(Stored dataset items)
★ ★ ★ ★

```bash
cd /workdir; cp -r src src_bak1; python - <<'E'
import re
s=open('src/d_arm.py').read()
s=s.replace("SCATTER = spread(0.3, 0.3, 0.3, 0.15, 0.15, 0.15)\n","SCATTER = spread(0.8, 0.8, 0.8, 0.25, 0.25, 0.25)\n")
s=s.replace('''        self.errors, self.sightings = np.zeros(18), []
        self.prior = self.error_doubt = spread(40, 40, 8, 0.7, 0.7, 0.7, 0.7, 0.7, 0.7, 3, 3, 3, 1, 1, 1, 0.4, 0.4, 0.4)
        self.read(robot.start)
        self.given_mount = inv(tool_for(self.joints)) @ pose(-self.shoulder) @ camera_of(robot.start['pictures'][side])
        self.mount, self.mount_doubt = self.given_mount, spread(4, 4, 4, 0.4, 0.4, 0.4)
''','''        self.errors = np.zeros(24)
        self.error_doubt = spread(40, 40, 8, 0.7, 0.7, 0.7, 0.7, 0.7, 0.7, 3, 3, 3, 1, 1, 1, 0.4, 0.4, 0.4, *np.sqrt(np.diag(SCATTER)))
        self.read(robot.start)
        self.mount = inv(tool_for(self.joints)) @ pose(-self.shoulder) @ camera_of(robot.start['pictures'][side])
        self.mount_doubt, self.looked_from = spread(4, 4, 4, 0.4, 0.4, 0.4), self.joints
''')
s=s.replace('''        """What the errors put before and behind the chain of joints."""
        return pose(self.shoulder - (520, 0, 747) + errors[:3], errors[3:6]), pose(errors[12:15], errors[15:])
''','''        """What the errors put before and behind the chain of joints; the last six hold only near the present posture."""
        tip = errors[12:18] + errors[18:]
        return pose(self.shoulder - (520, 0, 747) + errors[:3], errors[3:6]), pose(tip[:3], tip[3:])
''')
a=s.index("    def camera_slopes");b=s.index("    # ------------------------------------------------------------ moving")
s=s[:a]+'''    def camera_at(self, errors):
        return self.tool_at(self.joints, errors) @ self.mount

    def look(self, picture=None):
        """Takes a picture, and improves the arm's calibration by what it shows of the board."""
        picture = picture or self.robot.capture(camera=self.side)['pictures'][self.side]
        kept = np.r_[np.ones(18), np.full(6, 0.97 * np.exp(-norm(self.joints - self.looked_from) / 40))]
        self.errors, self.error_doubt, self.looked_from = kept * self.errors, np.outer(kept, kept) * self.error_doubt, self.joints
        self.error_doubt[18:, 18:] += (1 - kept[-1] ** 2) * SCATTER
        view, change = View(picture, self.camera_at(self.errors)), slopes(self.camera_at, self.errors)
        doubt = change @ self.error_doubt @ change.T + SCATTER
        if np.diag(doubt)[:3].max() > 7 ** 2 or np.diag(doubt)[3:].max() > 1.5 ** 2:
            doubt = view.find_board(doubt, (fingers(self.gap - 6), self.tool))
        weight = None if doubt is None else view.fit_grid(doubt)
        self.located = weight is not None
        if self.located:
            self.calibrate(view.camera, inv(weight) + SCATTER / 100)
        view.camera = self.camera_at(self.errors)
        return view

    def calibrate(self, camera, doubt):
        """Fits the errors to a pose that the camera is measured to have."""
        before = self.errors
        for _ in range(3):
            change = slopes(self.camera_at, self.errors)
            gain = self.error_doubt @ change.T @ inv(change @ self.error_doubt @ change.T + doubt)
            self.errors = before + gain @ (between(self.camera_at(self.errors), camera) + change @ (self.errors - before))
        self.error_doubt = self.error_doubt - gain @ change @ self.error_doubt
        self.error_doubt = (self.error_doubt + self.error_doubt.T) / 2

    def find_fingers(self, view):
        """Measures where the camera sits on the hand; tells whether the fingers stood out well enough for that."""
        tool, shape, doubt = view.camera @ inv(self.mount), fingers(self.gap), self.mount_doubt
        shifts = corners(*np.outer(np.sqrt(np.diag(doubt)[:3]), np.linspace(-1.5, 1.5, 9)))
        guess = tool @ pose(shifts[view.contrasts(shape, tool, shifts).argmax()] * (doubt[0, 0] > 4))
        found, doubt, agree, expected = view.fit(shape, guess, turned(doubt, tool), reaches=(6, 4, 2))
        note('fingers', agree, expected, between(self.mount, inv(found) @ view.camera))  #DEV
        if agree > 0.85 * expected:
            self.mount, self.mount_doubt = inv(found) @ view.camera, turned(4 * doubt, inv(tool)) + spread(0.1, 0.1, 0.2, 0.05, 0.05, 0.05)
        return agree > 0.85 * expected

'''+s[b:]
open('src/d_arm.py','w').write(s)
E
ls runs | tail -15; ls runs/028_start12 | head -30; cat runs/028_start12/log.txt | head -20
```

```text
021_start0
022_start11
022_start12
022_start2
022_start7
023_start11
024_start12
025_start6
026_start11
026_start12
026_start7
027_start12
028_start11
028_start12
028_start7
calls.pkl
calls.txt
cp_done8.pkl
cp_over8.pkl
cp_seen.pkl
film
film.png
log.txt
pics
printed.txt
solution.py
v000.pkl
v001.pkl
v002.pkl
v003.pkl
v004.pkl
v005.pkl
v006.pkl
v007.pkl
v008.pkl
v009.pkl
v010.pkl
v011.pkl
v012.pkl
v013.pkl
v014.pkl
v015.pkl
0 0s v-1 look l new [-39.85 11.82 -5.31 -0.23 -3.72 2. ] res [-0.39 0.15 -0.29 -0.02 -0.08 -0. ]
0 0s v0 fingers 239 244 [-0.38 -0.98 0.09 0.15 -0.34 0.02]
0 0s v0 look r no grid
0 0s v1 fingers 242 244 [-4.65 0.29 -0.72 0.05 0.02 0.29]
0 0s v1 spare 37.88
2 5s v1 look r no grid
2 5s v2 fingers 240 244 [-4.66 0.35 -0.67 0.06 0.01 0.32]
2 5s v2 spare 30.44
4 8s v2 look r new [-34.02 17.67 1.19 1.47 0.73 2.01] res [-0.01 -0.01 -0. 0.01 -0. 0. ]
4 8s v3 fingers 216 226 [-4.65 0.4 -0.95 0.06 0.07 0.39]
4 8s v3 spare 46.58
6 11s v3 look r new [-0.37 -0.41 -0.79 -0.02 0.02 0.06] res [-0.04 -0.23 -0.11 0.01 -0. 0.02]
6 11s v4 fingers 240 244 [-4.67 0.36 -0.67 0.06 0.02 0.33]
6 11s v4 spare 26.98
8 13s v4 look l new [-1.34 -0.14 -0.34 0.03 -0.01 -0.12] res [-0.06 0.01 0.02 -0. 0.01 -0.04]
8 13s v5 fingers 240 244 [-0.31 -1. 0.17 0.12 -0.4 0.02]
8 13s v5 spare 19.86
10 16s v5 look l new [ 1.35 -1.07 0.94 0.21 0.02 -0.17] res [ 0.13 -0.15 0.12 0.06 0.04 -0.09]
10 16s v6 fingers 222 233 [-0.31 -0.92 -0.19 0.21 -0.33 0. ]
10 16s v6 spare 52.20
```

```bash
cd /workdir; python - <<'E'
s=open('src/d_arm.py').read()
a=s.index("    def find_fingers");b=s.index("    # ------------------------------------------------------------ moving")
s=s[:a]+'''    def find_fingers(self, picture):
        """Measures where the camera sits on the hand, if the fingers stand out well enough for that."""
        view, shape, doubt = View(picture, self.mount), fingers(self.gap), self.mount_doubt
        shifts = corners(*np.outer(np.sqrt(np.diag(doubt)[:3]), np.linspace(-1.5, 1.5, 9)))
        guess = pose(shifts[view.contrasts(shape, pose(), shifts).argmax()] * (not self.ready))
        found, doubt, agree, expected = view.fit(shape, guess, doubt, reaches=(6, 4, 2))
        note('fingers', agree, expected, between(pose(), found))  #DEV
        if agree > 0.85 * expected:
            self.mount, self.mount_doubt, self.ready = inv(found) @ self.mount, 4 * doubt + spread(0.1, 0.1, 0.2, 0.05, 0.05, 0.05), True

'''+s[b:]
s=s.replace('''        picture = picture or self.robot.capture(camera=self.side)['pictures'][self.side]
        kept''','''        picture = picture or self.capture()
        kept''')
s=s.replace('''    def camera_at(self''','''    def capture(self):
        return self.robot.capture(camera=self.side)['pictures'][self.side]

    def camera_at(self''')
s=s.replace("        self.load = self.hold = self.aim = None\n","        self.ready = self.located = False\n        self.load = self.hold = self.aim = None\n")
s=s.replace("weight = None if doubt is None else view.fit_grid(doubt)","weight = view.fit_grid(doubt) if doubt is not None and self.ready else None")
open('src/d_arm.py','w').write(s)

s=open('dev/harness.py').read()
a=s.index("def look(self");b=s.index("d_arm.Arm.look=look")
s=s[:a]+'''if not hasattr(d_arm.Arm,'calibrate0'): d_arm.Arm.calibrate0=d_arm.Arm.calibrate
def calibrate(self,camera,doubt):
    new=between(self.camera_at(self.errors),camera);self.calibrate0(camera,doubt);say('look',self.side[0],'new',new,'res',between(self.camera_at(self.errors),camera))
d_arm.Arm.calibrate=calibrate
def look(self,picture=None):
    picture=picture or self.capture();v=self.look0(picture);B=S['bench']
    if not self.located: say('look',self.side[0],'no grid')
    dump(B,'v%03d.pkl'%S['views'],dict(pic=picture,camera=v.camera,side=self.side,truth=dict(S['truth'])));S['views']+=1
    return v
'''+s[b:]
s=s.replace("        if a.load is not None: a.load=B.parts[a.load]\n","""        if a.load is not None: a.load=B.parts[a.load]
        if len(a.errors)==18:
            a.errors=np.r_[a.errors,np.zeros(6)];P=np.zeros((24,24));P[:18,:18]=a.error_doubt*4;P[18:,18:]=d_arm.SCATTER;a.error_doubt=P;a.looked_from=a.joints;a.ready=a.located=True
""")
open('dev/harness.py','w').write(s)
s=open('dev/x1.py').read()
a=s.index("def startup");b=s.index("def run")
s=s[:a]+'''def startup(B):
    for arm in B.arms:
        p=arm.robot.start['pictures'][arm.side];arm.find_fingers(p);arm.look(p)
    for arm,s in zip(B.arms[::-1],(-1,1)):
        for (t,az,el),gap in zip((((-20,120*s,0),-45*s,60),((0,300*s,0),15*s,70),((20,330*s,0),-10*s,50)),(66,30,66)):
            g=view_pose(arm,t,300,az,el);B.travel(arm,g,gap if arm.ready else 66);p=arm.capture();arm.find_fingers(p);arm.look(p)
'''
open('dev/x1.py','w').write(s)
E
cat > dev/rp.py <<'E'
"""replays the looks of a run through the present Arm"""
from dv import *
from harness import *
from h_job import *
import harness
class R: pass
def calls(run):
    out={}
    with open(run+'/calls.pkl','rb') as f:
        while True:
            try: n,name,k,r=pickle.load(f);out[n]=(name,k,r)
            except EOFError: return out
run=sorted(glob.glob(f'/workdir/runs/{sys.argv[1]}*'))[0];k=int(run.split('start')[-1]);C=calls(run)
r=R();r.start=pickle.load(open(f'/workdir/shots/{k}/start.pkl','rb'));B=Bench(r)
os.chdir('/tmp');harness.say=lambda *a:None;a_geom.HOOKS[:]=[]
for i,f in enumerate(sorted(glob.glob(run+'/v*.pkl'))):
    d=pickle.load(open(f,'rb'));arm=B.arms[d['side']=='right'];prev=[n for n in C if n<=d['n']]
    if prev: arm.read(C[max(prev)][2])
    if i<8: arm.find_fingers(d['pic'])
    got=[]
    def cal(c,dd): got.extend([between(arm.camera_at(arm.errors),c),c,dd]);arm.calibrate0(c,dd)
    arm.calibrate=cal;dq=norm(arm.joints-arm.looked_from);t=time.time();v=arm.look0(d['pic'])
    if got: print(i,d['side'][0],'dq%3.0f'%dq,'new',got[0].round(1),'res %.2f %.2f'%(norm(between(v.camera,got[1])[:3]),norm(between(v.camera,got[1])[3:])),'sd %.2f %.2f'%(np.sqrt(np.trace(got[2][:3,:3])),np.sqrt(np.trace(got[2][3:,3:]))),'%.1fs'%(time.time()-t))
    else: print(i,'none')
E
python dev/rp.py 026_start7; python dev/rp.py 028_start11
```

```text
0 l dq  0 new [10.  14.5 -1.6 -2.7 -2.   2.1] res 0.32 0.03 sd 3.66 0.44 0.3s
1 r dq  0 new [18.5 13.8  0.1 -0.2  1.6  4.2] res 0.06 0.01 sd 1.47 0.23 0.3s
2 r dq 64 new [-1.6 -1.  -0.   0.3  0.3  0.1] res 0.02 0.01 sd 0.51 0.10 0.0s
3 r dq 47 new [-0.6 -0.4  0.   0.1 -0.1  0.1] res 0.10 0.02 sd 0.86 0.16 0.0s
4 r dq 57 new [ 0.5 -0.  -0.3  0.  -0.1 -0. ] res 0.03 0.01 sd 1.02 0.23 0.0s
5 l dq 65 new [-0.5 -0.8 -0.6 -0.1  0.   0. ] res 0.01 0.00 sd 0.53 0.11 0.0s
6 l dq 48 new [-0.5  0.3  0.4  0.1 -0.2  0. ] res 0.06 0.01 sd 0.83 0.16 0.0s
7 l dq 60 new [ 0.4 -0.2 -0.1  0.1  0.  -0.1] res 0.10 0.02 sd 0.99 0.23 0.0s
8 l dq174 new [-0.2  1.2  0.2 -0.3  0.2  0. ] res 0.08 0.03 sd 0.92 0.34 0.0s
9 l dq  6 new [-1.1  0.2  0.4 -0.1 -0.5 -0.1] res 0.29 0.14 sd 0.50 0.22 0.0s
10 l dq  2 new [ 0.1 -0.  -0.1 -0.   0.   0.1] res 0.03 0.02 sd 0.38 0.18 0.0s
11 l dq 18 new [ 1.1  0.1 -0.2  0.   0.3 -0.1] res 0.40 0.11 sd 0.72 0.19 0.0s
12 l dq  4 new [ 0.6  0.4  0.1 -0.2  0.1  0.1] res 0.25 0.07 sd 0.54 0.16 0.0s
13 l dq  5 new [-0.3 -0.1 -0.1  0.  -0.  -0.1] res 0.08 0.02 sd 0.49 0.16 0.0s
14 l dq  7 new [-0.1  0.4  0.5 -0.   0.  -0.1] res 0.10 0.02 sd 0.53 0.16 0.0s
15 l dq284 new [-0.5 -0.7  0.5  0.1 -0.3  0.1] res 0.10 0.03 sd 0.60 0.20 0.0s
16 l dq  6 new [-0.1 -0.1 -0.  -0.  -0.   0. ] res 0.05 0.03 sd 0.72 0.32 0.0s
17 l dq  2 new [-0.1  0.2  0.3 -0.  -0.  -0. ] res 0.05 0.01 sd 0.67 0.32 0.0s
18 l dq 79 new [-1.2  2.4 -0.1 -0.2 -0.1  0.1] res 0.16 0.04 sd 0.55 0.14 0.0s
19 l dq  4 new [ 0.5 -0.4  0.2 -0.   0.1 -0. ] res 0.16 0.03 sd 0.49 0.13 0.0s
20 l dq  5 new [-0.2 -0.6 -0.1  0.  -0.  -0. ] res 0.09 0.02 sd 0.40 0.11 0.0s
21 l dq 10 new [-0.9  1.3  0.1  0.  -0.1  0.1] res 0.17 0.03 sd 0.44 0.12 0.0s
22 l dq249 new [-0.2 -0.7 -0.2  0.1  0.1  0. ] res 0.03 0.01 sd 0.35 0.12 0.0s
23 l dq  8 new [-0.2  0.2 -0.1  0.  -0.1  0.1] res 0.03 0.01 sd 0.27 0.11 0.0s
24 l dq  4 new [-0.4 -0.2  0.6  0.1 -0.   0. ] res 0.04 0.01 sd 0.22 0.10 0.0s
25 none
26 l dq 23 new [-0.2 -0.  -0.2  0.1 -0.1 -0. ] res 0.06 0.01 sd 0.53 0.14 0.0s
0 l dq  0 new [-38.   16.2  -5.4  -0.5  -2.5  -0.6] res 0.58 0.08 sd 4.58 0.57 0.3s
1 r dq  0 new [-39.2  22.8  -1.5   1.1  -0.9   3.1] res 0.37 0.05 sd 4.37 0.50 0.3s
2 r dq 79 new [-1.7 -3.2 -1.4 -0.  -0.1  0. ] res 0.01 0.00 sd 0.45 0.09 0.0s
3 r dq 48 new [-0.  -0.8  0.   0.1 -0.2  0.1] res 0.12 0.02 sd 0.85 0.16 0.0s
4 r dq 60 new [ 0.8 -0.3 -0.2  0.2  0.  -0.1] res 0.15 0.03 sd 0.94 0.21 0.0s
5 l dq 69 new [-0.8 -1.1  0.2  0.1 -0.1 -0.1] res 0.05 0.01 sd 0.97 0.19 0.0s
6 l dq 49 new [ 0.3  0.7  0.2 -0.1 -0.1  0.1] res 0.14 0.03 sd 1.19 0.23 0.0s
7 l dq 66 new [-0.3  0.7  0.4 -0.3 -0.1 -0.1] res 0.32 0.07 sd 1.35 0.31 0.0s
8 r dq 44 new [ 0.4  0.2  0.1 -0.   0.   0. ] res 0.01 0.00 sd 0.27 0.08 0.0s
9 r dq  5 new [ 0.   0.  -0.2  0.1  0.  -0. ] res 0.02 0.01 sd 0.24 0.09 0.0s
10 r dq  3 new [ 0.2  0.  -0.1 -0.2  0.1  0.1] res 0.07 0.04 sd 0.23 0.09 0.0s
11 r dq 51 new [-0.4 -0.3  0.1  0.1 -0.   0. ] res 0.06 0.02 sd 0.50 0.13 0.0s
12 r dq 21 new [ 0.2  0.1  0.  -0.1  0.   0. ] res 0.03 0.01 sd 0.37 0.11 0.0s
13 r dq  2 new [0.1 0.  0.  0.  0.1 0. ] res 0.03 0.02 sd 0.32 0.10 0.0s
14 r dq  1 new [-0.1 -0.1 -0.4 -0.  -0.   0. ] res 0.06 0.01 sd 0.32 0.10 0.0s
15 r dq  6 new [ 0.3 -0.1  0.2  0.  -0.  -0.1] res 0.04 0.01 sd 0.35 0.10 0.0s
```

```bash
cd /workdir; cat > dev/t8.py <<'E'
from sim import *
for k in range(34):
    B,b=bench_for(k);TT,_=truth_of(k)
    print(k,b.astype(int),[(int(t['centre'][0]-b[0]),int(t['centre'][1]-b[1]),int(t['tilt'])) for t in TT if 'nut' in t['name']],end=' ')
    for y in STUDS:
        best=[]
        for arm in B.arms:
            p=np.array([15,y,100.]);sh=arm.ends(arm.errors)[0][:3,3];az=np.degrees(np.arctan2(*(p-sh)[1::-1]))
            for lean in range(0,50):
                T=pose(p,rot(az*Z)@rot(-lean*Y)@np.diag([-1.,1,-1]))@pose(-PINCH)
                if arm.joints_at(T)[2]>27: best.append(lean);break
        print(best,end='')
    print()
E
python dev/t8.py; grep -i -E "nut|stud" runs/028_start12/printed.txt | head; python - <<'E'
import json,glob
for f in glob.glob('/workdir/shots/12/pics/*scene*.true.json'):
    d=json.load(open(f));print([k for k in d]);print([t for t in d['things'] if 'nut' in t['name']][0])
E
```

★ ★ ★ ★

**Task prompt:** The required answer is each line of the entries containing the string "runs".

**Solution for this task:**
ls runs | tail -15; ls runs/028_start12 | head -30; cat runs/028_start12/log.txt | head -20
run=sorted(glob.glob(f'/workdir/runs/{sys.argv[1]}*'))[0];k=int(run.split('start')[-1]);C=calls(run)
python dev/t8.py; grep -i -E "nut|stud" runs/028_start12/printed.txt | head; python - <<'E'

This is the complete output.